Cette règle vaut uniquement lorsque le calcul des droits à CP en jours ouvrés est la simple transposition du calcul en jours ouvrables prévu par le code du travail (30 jours ouvrables = 25 ouvrés).

Si l’entreprise accorde plus de jours de CP que le nombre imposé par le code du travail (ex. : 6 semaines au lieu de 5, ou encore 27 jours ouvrés au lieu de 25), il n’y a pas lieu d’accorder aux salariés un jour de congé supplémentaire au titre d’un jour férié correspondant au deuxième jour de repos hebdomadaire (cass. soc. 18 mai 1994, n° 91-40700 D ; cass. soc. 27 octobre 2004, n° 02-44149, BC V n° 279).

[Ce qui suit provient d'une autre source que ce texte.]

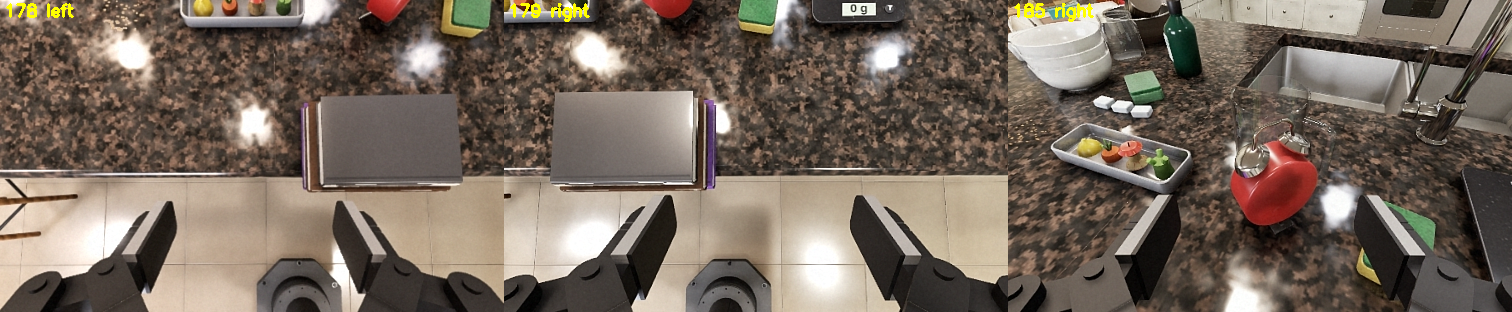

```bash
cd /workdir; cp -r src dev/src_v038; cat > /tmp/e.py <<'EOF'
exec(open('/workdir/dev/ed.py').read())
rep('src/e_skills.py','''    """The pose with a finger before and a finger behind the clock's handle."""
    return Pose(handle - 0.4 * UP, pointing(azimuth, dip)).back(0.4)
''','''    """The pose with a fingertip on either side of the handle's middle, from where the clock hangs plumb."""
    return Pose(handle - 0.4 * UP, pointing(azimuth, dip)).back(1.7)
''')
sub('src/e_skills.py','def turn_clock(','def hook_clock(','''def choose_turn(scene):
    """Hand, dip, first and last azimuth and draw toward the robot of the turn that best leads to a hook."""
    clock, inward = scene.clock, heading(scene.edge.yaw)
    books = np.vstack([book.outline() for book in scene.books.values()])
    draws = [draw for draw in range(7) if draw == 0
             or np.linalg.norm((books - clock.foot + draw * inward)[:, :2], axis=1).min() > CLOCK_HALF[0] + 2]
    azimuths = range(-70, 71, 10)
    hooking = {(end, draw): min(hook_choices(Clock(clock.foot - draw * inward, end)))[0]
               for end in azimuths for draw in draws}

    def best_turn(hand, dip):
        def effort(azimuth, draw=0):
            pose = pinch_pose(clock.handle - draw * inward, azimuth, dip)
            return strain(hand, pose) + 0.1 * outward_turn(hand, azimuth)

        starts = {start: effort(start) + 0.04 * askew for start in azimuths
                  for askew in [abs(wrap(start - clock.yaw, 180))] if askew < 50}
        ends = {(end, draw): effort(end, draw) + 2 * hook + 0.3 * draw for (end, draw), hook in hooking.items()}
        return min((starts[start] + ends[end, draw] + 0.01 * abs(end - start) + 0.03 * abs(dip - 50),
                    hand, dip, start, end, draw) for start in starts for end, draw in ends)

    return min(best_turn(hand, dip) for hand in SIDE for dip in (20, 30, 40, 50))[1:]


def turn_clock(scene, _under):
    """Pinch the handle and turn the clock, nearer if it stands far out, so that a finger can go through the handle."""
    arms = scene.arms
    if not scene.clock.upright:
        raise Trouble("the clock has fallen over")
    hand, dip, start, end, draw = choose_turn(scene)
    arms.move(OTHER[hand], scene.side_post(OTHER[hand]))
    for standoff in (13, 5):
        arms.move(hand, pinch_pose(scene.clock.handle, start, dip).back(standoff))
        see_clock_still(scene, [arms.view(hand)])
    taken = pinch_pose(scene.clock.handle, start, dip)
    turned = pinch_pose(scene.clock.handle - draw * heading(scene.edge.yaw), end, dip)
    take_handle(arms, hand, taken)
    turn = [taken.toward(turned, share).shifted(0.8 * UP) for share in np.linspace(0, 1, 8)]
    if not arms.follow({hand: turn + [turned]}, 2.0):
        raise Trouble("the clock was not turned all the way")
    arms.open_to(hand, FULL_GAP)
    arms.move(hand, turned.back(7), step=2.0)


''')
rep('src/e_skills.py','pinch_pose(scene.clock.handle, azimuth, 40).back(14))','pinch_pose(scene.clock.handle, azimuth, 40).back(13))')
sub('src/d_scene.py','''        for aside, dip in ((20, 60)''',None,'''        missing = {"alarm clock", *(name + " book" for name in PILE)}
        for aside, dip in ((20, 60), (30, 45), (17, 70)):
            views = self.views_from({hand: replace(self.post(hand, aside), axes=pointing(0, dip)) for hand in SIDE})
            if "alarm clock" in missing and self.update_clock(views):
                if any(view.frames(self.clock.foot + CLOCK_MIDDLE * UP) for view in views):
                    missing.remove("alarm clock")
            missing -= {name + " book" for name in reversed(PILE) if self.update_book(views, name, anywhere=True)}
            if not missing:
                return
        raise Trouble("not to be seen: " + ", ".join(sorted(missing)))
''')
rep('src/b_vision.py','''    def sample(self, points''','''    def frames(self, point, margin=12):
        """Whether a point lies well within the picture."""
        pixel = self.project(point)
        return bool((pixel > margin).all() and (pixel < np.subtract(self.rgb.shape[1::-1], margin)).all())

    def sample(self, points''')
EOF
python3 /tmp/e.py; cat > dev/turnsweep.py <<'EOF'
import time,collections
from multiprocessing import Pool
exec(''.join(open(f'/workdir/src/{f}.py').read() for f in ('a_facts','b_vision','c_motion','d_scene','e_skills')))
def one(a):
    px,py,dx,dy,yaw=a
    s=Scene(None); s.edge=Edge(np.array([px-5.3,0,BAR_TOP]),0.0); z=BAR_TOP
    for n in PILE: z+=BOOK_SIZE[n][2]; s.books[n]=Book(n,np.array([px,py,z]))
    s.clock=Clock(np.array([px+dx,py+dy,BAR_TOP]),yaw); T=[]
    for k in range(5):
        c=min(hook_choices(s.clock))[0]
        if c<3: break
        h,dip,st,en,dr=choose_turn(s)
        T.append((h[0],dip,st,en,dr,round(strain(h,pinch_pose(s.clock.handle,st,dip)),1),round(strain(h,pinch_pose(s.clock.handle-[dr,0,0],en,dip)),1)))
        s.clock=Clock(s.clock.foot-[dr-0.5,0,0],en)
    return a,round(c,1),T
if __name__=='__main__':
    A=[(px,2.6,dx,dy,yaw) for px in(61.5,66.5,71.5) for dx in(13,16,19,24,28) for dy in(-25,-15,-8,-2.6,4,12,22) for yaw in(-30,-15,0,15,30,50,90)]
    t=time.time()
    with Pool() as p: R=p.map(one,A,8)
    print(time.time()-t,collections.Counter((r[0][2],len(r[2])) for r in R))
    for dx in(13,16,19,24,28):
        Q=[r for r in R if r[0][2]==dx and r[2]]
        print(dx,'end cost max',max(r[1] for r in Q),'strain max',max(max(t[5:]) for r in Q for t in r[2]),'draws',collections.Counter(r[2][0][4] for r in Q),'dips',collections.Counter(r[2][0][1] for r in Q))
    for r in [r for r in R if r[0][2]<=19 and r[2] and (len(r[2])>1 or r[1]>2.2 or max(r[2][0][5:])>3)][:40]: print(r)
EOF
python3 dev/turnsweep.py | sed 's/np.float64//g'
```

Bonjour, possibilité d’avoir une réponse ? merci

Bonjour Sarah,

Oui, cette règle est toujours d’actualité.

Elle repose sur un principe légal constant : le décompte des congés en jours ouvrés (25 jours) est une équivalence tolérée, mais elle ne doit jamais être moins favorable au salarié que le décompte légal en jours ouvrables (30 jours) prévu par le Code du travail (art. L. 3141-3 du code du travail).

Pour reprendre votre exemple d’un salarié qui pose une semaine de vacances au moment du samedi 1er novembre :

  • En jours ouvrables (méthode légale) : la semaine compte normalement 6 jours ouvrables (du lundi au samedi). Mais comme le samedi est férié et chômé, on ne le décompte pas. Le salarié ne consomme donc que 5 jours ouvrables de CP.
  • En jours ouvrés (méthode de l’entreprise) : le samedi n’étant jamais décompté, le salarié consomme 5 jours ouvrés (du lundi au vendredi).

Si on s’arrêtait là, le salarié en jours ouvrés n’aurait aucun « gain » lié au jour férié tombant un samedi, contrairement au salarié en jours ouvrables. Pour corriger cette inégalité, la jurisprudence impose d’accorder 1 jour de congé supplémentaire (Cass. soc., 7 janvier 1998, n° 85-42353).

Attention aux conditions de mise en œuvre :

Pour que ce jour supplémentaire soit dû, il faut vérifier ces points :

  1. Inclusion dans la période de congé : le salarié doit être effectivement en congé le vendredi qui précède (ou sur l’ensemble de la semaine). S’il travaille le vendredi et revient le lundi, aucun ajustement n’est à faire.
  2. Strict équivalent légal (25 jours) : cette règle joue uniquement si votre entreprise accorde le minimum légal de 25 jours ouvrés.
  3. Absence de sur-mesure plus favorable : si votre convention collective ou un accord d’entreprise attribue déjà plus de jours (ex. 27 jours ouvrés/an) ou prévoit une compensation spécifique pour les fériés qui tombent le week-end, le décompte en jours ouvrés reste globalement plus avantageux. La réattribution n’est alors pas obligatoire (Cass. soc., 18 mai 1994, n° 91-40700).

En résumé, si vous êtes sur le régime légal des 25 jours ouvrés et que le salarié posait son vendredi avant le samedi férié, il faut bien lui recréditer une journée.